Тайна Виктора Урюпина
Перрон уходил из-под ног Виктора Антоновича. Но он все же упорно шел вперед, к головному вагону. Вдруг раскрылся чемодан. Под ноги пассажирам вывалились тельняшка, брюки, трусы.
Наконец я его догнал:
— Куда это ты собрался? Кто тебя отпустил?

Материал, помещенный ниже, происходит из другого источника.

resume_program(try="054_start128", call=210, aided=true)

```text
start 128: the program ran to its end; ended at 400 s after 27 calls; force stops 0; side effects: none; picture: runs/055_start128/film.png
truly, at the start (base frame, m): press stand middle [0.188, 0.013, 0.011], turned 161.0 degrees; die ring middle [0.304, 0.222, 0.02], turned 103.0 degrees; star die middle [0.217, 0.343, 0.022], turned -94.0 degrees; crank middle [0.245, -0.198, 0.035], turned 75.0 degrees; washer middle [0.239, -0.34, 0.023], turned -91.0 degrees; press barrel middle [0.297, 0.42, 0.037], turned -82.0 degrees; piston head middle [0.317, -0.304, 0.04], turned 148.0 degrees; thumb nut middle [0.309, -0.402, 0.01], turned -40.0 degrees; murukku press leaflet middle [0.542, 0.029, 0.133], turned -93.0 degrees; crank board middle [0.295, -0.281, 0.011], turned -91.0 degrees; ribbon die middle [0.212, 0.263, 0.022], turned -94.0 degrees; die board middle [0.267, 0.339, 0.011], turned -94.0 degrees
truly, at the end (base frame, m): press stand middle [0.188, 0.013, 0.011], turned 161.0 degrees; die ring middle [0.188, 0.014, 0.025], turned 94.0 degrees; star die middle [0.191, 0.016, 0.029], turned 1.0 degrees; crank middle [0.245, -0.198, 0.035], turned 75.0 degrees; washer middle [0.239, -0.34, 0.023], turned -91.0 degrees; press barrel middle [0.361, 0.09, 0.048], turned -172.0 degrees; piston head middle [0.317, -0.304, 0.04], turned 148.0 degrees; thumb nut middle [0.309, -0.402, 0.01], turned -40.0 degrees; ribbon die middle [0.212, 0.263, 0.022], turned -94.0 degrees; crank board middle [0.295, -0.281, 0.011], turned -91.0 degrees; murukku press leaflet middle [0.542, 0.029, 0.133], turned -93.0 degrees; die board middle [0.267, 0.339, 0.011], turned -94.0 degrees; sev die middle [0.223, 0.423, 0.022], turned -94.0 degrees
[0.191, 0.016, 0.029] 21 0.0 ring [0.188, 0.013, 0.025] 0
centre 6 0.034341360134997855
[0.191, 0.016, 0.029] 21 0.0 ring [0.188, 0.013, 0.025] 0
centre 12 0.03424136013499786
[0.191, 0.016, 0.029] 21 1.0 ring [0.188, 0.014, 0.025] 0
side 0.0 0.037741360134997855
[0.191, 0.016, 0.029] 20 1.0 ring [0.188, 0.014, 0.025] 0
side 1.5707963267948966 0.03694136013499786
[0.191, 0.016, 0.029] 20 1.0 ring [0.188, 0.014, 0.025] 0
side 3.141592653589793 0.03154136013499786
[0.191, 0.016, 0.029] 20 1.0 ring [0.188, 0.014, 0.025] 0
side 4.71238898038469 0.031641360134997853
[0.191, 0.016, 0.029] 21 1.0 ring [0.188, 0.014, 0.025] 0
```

Запихивая в чемодан вывалившиеся вещи, Виктор Антонович тряхнул головой:
— Плевал я на ваше разрешение…
Я взял его под руку и повел к выходу:
— Никуда ты не поедешь, тебя секретарь обкома вызывает.
Урюпин сделал попытку вырвать руку. Я сжал пальцы сильнее.
Когда мы приехали в редакцию, секретарша воскликнула:
— Ой, наконец-то, из обкома партии дважды звонили. Вас ждут.
В таком виде нельзя вести Урюпина к Владасу Рудису. Чтобы выиграть время, позвонил в обком и сказал, что Виктору Антоновичу нездоровится, может быть, перенести встречу.
— Хватит! — зло бросил Рудис. — Не играй с нами в прятки. Небось, уже тепленький. Приходите сейчас.
В кабинете секретаря был и новый заведующий отделом пропаганды и агитации, приехавший из Москвы.
— Рассказывайте, Урюпин, о своих художествах.
Виктор пошатнулся, пошел к столу:
— Чего тебе рассказывать?
Кровь прилила к лицу Рудиса, он вскочил с места, большим тяжелым кулаком грохнул по столу, да так, что массивный чернильный прибор подскочил.
— Пьянствуете?
— Ну, допус-с-тим…
— Не допустим. С пьяных глаз идиотские ошибки в газете пропускаете.
— Ош-шиб-ки были, н-не от-ппира-юсь.
— А на заводе? Что вы на заводе вытворяли? — задохнулся от гнева секретарь. — Да за это бы вас в тюрьму, как вашего этого дружка, Кукина…
— Бу-у-кк-кина. Ва-ню Бу-ук-кина.
— Хулигана и дебошира.
Что?! Вот так новость! Выходит, пока я был в командировке, мой милый заместитель успел отличиться на заводе… Попутал же меня нечистый поручить Урюпину довести до конца дело с фронтовой бригадой. Стыд какой! Урюпин напился вместе с Букиным. И, дойдя до состояния, когда «море по колено», явились в цех «разгонять липовую фронтовую бригаду».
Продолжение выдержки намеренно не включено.